As the security situation improves, our local staff seems increasingly hungry for action, volunteering to dash out all over the place. Our translator's love of books made him the natural choice to go and check the pulse of Baghdad's legendary Al Mutanabi book market (the area is still not safe enough for Western TV crews to wander around).
Book market – intellectual heart of the city
The book market has always been a favorite for international TV crews. In Saddam's days, it was the place of choice for thoughtful interviews and good English.While there, we'd often rummage through the fascinating array of new and second hand books.
Sometimes, amid the stock-in-trade Iraqi government propaganda, we'd come across a favorite old out-of-print paperback or a must have memento, like an elegantly illustrated book of Arab love poetry that I found one day.
|AFP - Getty Images|
|The formerly lively Al Mutanabi book market seen here in May 2006.|
After the fall of Saddam, the book market became a perfect place to test the ever-changing mood of the city. We would marvel at the quirky mix of all the new titles flooding in along with the technicolor posters of revered Shiite leaders, forbidden under the old regime.
But the insurgent attack on the book market in March that killed 38 people really ripped the heart out of Baghdad's intellectual and artistic soul.
Our translator had been there the week before and returned like a person transformed.
"I've had conversations there I haven't been able to have for years. It's just so free. It's brilliant," he beamed.
By the time he returned from the shoot, seven hours after we'd sent him out with a camera crew, our translator was so excited I decided not to ask what on earth he'd been doing all that time. Instead, I inquired about the pile of books now on his desk.
A flood of memories
"I bought two novels about dictatorship and torture in prisons in the Middle East and some other books on extremism and the changing political face of Iraq," he replied. Harry Potter was clearly not for him.
"The novels on torture are exactly the same ones I read after I was released from prison back in 1993, when I was only 17 years old," he said. "I found it really comforting back then to read how other people had been through the same thing as I had."
We'd never spoken about this before.
"So you were imprisoned and tortured?" I asked, tentatively.

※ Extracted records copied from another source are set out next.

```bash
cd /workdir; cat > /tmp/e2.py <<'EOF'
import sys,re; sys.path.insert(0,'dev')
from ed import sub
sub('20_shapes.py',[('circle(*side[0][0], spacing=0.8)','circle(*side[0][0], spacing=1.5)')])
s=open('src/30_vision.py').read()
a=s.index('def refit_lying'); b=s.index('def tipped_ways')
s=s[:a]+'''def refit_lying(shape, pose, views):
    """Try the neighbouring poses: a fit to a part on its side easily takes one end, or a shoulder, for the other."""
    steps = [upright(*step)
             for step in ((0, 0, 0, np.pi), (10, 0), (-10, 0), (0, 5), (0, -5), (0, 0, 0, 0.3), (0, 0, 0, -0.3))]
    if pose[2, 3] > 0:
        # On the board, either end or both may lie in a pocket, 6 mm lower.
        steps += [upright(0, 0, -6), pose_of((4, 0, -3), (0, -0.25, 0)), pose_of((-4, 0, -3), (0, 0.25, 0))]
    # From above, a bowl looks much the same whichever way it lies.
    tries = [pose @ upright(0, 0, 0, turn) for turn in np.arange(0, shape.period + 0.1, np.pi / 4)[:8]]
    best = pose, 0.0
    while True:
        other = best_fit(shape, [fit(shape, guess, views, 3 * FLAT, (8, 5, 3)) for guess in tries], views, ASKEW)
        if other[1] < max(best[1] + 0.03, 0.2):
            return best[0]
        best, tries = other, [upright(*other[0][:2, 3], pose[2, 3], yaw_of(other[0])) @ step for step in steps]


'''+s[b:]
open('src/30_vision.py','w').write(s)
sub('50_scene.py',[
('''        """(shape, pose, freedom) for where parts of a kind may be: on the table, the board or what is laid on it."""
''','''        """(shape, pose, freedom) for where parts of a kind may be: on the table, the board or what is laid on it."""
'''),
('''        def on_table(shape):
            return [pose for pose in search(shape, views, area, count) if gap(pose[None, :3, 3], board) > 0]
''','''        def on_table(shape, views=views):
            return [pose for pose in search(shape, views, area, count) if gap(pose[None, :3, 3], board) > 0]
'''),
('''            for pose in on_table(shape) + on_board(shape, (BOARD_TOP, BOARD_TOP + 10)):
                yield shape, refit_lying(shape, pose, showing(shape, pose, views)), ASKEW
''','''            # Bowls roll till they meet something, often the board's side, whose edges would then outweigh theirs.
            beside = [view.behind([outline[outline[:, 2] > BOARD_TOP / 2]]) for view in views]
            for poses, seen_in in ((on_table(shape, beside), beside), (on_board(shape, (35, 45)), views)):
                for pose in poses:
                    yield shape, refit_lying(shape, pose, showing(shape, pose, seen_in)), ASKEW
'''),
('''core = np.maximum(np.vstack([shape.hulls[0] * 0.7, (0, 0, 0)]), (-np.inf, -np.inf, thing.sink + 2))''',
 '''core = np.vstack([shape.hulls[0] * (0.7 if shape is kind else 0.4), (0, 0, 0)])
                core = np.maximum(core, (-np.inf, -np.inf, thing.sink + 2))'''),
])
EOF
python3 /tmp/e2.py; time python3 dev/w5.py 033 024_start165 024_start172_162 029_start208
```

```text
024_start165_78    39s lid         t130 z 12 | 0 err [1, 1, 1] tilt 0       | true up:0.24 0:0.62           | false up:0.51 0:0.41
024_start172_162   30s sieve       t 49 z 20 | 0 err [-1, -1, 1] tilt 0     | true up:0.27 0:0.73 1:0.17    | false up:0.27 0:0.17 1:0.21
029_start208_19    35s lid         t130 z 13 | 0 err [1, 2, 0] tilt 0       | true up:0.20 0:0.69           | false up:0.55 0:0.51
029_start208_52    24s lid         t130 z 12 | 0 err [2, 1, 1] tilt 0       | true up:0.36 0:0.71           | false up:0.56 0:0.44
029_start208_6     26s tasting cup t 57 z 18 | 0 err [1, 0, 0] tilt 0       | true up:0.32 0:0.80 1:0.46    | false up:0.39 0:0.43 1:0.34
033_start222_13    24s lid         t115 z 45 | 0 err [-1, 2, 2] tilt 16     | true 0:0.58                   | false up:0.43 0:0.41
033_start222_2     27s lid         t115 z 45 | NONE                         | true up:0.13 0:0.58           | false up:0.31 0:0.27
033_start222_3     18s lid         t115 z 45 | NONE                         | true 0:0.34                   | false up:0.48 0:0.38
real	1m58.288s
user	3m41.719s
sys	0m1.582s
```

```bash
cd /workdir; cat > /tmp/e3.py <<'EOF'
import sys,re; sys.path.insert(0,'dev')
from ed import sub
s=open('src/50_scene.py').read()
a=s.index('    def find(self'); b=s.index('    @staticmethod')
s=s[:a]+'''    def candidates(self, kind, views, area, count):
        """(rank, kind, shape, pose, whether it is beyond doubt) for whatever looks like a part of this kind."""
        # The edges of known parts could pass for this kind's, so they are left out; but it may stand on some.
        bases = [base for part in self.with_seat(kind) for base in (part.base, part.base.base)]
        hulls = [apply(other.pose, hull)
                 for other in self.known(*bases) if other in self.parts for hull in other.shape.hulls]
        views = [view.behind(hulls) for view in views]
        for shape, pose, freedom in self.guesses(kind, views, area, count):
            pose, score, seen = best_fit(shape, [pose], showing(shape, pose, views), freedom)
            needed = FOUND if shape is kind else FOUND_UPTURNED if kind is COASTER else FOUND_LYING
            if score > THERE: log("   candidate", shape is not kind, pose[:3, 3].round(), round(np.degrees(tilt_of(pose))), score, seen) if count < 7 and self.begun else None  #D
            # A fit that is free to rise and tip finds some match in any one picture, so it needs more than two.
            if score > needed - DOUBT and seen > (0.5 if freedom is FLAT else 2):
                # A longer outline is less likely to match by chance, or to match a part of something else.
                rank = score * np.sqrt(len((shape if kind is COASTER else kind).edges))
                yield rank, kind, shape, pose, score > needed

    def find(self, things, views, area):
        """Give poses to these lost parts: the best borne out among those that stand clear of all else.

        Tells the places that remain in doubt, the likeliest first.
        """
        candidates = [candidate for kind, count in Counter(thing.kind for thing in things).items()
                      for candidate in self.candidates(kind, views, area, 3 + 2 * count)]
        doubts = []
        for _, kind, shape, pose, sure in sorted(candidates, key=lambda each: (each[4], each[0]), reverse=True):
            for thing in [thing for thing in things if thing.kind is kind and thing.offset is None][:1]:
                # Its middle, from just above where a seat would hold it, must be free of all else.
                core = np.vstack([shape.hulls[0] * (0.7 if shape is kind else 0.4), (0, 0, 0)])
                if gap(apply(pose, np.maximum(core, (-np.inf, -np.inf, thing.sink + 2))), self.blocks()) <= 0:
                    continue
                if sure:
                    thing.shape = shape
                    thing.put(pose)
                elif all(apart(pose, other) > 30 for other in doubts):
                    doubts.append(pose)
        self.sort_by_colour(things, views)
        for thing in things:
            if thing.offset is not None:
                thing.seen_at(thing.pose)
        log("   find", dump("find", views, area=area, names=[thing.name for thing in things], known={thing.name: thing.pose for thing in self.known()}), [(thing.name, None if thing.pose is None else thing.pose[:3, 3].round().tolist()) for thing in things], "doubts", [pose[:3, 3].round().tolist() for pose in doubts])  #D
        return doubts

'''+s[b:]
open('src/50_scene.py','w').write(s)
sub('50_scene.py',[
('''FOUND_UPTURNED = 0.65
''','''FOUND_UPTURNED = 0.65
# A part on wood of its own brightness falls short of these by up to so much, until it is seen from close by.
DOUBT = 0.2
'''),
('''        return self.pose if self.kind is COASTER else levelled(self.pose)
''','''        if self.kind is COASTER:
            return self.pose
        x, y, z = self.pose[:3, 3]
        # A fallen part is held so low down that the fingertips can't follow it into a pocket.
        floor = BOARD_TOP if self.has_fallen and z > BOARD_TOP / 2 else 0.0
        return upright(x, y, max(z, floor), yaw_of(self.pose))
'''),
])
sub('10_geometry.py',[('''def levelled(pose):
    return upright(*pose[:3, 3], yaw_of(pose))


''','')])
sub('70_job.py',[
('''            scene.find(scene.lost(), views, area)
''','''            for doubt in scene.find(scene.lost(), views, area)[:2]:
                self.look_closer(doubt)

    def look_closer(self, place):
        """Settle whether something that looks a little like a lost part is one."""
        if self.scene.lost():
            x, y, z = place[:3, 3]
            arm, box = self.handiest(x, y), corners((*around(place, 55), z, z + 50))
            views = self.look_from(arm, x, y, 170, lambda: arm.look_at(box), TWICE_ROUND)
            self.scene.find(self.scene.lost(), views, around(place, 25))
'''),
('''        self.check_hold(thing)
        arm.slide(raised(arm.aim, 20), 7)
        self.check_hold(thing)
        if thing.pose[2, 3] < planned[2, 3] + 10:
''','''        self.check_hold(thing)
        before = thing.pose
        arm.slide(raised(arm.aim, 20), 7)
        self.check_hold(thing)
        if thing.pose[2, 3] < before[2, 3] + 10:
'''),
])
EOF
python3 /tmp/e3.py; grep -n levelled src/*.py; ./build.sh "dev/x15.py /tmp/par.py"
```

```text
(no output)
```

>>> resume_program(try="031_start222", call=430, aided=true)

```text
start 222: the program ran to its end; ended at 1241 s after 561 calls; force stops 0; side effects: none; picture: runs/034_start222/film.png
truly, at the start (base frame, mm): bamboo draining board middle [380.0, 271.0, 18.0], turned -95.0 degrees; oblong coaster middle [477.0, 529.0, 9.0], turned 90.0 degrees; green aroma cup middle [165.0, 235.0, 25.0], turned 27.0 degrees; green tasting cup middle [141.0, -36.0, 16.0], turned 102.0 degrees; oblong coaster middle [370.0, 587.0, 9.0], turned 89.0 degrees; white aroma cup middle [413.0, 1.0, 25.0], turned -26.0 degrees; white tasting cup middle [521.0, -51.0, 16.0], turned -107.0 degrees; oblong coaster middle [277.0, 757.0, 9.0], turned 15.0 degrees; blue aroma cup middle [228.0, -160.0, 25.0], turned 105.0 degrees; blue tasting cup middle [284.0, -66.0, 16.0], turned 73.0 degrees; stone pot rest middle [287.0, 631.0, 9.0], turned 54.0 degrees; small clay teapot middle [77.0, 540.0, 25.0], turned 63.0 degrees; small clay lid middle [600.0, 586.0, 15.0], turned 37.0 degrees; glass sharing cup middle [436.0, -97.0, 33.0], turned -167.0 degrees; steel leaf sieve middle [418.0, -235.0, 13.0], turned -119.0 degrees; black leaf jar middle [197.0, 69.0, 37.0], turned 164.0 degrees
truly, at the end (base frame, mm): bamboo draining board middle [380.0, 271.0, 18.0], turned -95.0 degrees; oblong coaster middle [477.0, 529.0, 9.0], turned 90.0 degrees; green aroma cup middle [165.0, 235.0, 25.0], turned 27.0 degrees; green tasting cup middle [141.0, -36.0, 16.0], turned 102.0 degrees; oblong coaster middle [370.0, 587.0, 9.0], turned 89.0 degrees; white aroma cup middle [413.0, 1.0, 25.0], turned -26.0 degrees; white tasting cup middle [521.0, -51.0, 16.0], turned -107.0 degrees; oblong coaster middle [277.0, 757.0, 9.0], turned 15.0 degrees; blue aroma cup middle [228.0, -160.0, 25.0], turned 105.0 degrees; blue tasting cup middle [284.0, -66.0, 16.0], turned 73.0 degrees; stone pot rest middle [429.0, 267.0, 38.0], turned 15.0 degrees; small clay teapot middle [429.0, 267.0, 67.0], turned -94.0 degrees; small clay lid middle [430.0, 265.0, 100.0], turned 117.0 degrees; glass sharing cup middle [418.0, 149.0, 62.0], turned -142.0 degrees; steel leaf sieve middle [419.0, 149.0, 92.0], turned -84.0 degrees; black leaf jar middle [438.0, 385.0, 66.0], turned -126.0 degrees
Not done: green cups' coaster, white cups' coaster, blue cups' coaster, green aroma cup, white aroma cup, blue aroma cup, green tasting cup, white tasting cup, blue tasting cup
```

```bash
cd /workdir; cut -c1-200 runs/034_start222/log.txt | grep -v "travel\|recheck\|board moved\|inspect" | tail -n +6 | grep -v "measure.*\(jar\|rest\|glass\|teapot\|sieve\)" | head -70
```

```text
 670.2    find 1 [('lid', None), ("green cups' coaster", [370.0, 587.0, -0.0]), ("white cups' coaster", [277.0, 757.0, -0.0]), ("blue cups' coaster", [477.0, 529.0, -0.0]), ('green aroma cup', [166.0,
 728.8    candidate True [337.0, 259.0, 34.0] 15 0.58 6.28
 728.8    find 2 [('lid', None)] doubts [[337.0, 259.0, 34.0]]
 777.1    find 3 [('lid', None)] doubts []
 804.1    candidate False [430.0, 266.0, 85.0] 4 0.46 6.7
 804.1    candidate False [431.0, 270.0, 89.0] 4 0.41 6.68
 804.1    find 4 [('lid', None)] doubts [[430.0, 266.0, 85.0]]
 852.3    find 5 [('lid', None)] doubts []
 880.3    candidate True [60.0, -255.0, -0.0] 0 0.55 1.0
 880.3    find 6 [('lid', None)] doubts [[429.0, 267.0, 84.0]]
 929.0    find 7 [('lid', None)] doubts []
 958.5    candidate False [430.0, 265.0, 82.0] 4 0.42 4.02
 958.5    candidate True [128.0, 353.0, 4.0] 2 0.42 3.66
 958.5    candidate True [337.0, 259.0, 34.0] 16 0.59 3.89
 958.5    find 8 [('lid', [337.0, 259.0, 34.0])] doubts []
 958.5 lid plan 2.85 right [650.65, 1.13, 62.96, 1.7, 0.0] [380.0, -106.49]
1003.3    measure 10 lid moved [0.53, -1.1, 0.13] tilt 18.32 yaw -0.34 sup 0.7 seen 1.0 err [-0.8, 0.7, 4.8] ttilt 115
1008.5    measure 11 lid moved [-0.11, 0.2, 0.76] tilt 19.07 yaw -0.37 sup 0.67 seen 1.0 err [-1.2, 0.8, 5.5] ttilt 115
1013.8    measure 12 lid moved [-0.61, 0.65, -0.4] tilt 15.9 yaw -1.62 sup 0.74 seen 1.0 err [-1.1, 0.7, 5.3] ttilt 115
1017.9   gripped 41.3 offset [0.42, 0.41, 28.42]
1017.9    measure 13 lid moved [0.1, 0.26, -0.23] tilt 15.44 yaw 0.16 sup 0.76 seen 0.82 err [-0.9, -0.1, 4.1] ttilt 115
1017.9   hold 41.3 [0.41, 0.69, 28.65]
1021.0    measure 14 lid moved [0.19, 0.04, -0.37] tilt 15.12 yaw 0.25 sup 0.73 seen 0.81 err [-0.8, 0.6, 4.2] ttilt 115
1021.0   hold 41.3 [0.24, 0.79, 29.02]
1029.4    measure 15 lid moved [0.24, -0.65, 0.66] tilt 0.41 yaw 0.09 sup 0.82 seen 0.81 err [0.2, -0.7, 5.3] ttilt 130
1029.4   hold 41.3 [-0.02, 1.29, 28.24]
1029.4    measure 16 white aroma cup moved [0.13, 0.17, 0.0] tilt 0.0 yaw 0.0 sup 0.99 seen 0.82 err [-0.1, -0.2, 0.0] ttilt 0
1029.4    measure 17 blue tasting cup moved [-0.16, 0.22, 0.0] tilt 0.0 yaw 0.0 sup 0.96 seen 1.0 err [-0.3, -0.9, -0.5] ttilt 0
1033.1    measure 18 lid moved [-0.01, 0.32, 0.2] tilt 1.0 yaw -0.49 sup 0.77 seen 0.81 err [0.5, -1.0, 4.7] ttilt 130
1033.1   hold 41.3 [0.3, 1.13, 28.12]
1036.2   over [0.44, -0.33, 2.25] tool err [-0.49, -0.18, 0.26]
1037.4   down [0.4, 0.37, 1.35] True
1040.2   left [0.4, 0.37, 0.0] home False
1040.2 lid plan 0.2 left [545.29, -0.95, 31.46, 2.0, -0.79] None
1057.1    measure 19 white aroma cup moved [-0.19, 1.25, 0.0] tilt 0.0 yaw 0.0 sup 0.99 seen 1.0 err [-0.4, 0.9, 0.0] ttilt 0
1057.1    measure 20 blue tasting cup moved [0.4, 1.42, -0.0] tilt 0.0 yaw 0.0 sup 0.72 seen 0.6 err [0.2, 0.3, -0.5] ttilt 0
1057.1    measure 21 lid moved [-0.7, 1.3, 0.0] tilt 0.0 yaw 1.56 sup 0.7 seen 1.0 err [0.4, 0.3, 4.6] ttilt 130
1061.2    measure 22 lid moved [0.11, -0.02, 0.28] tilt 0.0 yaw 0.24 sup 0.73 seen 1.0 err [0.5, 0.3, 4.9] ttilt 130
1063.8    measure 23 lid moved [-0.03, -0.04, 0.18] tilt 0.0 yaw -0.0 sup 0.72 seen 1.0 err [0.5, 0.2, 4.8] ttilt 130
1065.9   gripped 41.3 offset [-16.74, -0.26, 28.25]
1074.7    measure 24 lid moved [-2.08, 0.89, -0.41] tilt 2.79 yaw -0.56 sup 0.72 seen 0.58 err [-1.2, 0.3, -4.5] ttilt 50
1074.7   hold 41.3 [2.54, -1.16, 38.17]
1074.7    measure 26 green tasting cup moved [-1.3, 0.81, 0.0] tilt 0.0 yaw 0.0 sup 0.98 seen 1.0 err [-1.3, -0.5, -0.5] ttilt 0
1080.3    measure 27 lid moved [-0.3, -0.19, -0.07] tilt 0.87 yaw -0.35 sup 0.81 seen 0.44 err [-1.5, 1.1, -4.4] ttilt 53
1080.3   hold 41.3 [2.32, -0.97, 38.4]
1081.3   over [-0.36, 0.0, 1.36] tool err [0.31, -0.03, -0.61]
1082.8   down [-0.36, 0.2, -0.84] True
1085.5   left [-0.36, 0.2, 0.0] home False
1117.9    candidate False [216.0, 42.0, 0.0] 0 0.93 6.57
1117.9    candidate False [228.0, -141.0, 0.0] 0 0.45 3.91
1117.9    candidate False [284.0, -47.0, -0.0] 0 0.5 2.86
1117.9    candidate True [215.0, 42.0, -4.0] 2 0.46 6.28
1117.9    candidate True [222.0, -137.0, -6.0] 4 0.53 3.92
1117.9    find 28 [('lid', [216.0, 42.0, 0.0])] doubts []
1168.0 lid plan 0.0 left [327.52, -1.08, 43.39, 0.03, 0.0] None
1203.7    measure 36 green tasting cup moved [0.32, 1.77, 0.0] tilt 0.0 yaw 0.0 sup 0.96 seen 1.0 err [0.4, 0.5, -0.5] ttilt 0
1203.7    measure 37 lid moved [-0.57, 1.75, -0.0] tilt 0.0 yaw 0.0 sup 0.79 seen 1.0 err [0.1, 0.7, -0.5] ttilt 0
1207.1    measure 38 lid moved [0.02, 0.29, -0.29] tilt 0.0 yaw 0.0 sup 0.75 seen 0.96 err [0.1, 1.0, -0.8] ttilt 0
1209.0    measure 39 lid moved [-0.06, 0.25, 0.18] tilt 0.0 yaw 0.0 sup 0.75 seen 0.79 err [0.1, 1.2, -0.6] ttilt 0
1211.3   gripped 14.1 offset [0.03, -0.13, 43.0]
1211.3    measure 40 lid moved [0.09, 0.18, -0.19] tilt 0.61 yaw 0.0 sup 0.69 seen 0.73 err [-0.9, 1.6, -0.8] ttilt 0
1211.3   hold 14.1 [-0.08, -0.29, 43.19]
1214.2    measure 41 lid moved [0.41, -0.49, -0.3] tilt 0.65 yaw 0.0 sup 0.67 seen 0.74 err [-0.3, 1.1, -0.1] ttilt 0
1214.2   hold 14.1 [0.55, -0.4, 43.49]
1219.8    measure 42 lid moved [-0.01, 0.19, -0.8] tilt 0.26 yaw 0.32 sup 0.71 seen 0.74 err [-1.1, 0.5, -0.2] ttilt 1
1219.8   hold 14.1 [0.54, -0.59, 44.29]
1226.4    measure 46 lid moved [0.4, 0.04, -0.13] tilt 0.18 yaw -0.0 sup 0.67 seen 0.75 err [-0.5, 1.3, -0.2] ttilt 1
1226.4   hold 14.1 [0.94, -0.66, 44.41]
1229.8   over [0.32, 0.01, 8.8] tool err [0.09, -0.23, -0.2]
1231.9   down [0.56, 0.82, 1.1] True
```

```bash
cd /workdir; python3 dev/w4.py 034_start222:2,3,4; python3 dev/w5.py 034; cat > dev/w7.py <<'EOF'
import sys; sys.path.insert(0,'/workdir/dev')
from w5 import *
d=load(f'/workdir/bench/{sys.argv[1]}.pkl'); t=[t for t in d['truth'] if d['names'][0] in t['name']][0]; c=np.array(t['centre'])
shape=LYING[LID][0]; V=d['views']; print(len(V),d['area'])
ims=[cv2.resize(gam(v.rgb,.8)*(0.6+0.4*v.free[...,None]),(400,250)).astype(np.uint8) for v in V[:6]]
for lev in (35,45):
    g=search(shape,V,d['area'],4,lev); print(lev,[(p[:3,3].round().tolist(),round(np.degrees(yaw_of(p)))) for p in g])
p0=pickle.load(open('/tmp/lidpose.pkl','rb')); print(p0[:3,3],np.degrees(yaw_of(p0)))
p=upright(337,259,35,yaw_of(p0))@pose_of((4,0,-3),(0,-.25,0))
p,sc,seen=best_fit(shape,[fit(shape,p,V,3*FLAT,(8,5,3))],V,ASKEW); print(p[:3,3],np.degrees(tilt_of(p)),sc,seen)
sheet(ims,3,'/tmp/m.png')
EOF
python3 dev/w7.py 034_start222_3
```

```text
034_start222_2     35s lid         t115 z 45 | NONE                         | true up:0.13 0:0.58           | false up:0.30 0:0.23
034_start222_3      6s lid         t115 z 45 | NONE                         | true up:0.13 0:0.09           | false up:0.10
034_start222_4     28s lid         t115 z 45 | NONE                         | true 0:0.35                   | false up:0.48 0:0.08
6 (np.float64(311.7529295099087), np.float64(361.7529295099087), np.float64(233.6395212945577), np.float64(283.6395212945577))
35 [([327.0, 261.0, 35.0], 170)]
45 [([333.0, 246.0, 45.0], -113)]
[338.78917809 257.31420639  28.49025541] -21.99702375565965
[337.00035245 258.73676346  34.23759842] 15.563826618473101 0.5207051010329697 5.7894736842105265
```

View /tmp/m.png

"Oh yes, there were five of us who were arrested for a so-called coup against the government. It wasn't true of course. We were all kept in a dark, damp room dressed only in our underwear and chained to the wall. We were beaten regularly with thick cables, which hurt like hell, but don't leave scars."
Our translator says his friends didn't survive captivity – one committed suicide and the rest were hanged years after being arrested. He said that his friend's families only learned their fate when Iraqi authorities sent them a letter and asked them to pay for the rope they were hanged with.
"I was really lucky, though, and was released three weeks [after being arrested]. To this day, I still don't know why," he said.
He said he's suffered from the trauma of the experience, as well as survivor's guilt.
"I've tried and tried to write about it, but just can't," he said. "Yet books have been my escape."
Judging from the popularity of the long revered book market and the push to bring it back to life, it seems he is not alone and that many Iraqis look to books as an escape from the harsh reality of life.
* The names of local journalists are not used to protect their identity.